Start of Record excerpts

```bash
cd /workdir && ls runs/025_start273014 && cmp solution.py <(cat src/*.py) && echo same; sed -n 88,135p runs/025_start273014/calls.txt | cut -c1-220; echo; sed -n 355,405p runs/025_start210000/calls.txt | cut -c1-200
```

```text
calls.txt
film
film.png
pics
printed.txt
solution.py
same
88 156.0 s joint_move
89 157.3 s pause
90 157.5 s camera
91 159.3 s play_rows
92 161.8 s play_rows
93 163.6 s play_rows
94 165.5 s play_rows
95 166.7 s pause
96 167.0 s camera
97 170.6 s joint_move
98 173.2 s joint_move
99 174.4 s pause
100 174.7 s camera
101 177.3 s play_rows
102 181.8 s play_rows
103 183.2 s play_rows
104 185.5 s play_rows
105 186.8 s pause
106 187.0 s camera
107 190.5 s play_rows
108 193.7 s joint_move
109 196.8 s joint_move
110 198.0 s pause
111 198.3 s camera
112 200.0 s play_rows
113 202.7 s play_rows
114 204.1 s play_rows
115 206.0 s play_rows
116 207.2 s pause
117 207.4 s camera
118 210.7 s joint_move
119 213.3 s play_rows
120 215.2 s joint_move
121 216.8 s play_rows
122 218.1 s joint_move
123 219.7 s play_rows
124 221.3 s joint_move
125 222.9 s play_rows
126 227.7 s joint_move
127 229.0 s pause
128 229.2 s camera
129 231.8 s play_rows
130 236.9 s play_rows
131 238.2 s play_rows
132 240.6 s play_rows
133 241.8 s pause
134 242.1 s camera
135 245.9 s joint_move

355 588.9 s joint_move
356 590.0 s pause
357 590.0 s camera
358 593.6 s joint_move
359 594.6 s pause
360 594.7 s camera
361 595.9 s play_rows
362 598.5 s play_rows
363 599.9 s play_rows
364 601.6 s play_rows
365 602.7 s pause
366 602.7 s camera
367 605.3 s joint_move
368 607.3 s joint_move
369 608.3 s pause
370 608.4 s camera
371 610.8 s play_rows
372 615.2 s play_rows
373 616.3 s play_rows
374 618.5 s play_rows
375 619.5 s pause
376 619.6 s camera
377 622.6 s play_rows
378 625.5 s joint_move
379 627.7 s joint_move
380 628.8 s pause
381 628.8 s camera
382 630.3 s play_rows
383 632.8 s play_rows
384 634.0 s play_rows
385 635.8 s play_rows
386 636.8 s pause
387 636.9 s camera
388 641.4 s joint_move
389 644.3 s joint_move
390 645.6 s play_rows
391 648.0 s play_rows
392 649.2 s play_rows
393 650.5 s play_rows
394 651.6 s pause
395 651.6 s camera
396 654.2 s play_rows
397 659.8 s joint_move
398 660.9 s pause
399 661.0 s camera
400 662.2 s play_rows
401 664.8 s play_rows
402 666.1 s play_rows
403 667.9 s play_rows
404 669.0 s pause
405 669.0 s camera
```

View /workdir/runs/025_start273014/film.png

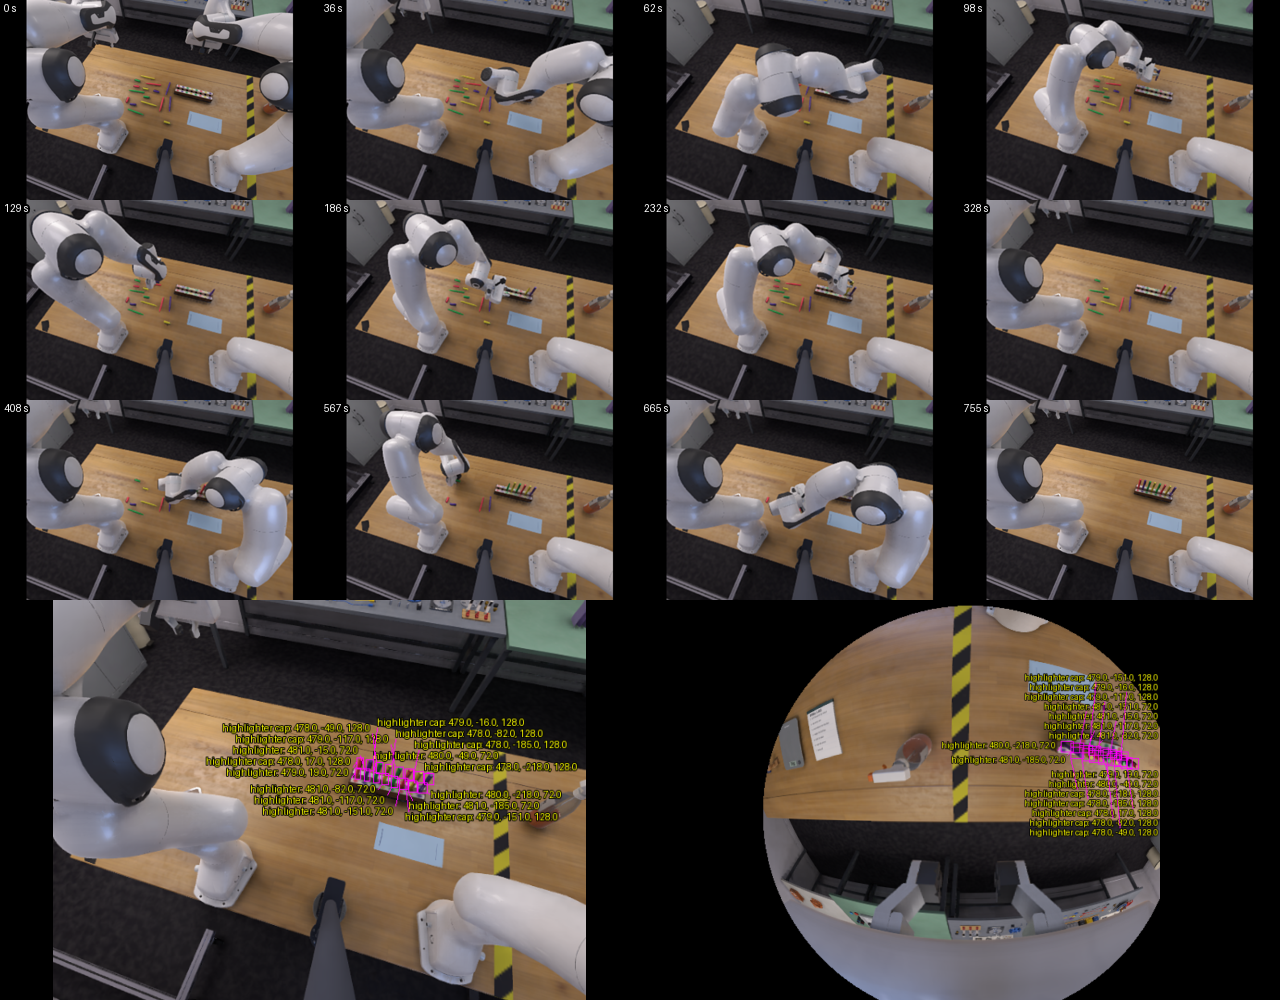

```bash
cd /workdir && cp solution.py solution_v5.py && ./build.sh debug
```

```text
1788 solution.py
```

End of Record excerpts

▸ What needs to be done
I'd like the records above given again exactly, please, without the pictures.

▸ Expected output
```bash
cd /workdir && ls runs/025_start273014 && cmp solution.py <(cat src/*.py) && echo same; sed -n 88,135p runs/025_start273014/calls.txt | cut -c1-220; echo; sed -n 355,405p runs/025_start210000/calls.txt | cut -c1-200
```

```text
calls.txt
film
film.png
pics
printed.txt
solution.py
same
88 156.0 s joint_move
89 157.3 s pause
90 157.5 s camera
91 159.3 s play_rows
92 161.8 s play_rows
93 163.6 s play_rows
94 165.5 s play_rows
95 166.7 s pause
96 167.0 s camera
97 170.6 s joint_move
98 173.2 s joint_move
99 174.4 s pause
100 174.7 s camera
101 177.3 s play_rows
102 181.8 s play_rows
103 183.2 s play_rows
104 185.5 s play_rows
105 186.8 s pause
106 187.0 s camera
107 190.5 s play_rows
108 193.7 s joint_move
109 196.8 s joint_move
110 198.0 s pause
111 198.3 s camera
112 200.0 s play_rows
113 202.7 s play_rows
114 204.1 s play_rows
115 206.0 s play_rows
116 207.2 s pause
117 207.4 s camera
118 210.7 s joint_move
119 213.3 s play_rows
120 215.2 s joint_move
121 216.8 s play_rows
122 218.1 s joint_move
123 219.7 s play_rows
124 221.3 s joint_move
125 222.9 s play_rows
126 227.7 s joint_move
127 229.0 s pause
128 229.2 s camera
129 231.8 s play_rows
130 236.9 s play_rows
131 238.2 s play_rows
132 240.6 s play_rows
133 241.8 s pause
134 242.1 s camera
135 245.9 s joint_move

355 588.9 s joint_move
356 590.0 s pause
357 590.0 s camera
358 593.6 s joint_move
359 594.6 s pause
360 594.7 s camera
361 595.9 s play_rows
362 598.5 s play_rows
363 599.9 s play_rows
364 601.6 s play_rows
365 602.7 s pause
366 602.7 s camera
367 605.3 s joint_move
368 607.3 s joint_move
369 608.3 s pause
370 608.4 s camera
371 610.8 s play_rows
372 615.2 s play_rows
373 616.3 s play_rows
374 618.5 s play_rows
375 619.5 s pause
376 619.6 s camera
377 622.6 s play_rows
378 625.5 s joint_move
379 627.7 s joint_move
380 628.8 s pause
381 628.8 s camera
382 630.3 s play_rows
383 632.8 s play_rows
384 634.0 s play_rows
385 635.8 s play_rows
386 636.8 s pause
387 636.9 s camera
388 641.4 s joint_move
389 644.3 s joint_move
390 645.6 s play_rows
391 648.0 s play_rows
392 649.2 s play_rows
393 650.5 s play_rows
394 651.6 s pause
395 651.6 s camera
396 654.2 s play_rows
397 659.8 s joint_move
398 660.9 s pause
399 661.0 s camera
400 662.2 s play_rows
401 664.8 s play_rows
402 666.1 s play_rows
403 667.9 s play_rows
404 669.0 s pause
405 669.0 s camera
```

View /workdir/runs/025_start273014/film.png


```bash
cd /workdir && cp solution.py solution_v5.py && ./build.sh debug
```

```text
1788 solution.py
```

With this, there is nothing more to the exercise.